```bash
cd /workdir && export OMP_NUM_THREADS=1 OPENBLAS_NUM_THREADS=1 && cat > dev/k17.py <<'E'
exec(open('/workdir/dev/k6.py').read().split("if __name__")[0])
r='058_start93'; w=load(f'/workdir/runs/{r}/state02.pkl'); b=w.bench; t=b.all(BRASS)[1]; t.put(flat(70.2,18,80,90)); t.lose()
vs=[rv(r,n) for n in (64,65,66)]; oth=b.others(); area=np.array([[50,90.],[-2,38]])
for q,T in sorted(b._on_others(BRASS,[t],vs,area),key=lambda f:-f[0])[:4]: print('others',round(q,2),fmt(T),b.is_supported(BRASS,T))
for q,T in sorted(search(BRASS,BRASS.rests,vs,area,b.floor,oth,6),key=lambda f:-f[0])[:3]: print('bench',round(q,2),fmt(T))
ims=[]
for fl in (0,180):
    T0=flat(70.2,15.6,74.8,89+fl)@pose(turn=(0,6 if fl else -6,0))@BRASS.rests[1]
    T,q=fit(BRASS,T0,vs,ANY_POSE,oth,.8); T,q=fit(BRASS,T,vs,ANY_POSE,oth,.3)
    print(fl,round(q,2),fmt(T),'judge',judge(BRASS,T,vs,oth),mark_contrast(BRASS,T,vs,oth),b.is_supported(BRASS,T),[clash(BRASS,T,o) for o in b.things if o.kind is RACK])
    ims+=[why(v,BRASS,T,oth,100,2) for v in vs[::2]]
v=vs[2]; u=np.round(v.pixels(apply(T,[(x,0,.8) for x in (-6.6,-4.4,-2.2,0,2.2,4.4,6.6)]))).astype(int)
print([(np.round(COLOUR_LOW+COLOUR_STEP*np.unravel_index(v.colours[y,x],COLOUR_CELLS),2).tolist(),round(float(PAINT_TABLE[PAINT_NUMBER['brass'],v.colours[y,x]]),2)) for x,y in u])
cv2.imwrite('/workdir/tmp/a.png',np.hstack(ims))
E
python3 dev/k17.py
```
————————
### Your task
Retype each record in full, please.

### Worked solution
```bash
cd /workdir && export OMP_NUM_THREADS=1 OPENBLAS_NUM_THREADS=1 && cat > dev/k17.py <<'E'
exec(open('/workdir/dev/k6.py').read().split("if __name__")[0])
r='058_start93'; w=load(f'/workdir/runs/{r}/state02.pkl'); b=w.bench; t=b.all(BRASS)[1]; t.put(flat(70.2,18,80,90)); t.lose()
vs=[rv(r,n) for n in (64,65,66)]; oth=b.others(); area=np.array([[50,90.],[-2,38]])
for q,T in sorted(b._on_others(BRASS,[t],vs,area),key=lambda f:-f[0])[:4]: print('others',round(q,2),fmt(T),b.is_supported(BRASS,T))
for q,T in sorted(search(BRASS,BRASS.rests,vs,area,b.floor,oth,6),key=lambda f:-f[0])[:3]: print('bench',round(q,2),fmt(T))
ims=[]
for fl in (0,180):
    T0=flat(70.2,15.6,74.8,89+fl)@pose(turn=(0,6 if fl else -6,0))@BRASS.rests[1]
    T,q=fit(BRASS,T0,vs,ANY_POSE,oth,.8); T,q=fit(BRASS,T,vs,ANY_POSE,oth,.3)
    print(fl,round(q,2),fmt(T),'judge',judge(BRASS,T,vs,oth),mark_contrast(BRASS,T,vs,oth),b.is_supported(BRASS,T),[clash(BRASS,T,o) for o in b.things if o.kind is RACK])
    ims+=[why(v,BRASS,T,oth,100,2) for v in vs[::2]]
v=vs[2]; u=np.round(v.pixels(apply(T,[(x,0,.8) for x in (-6.6,-4.4,-2.2,0,2.2,4.4,6.6)]))).astype(int)
print([(np.round(COLOUR_LOW+COLOUR_STEP*np.unravel_index(v.colours[y,x],COLOUR_CELLS),2).tolist(),round(float(PAINT_TABLE[PAINT_NUMBER['brass'],v.colours[y,x]]),2)) for x,y in u])
cv2.imwrite('/workdir/tmp/a.png',np.hstack(ims))
E
python3 dev/k17.py
```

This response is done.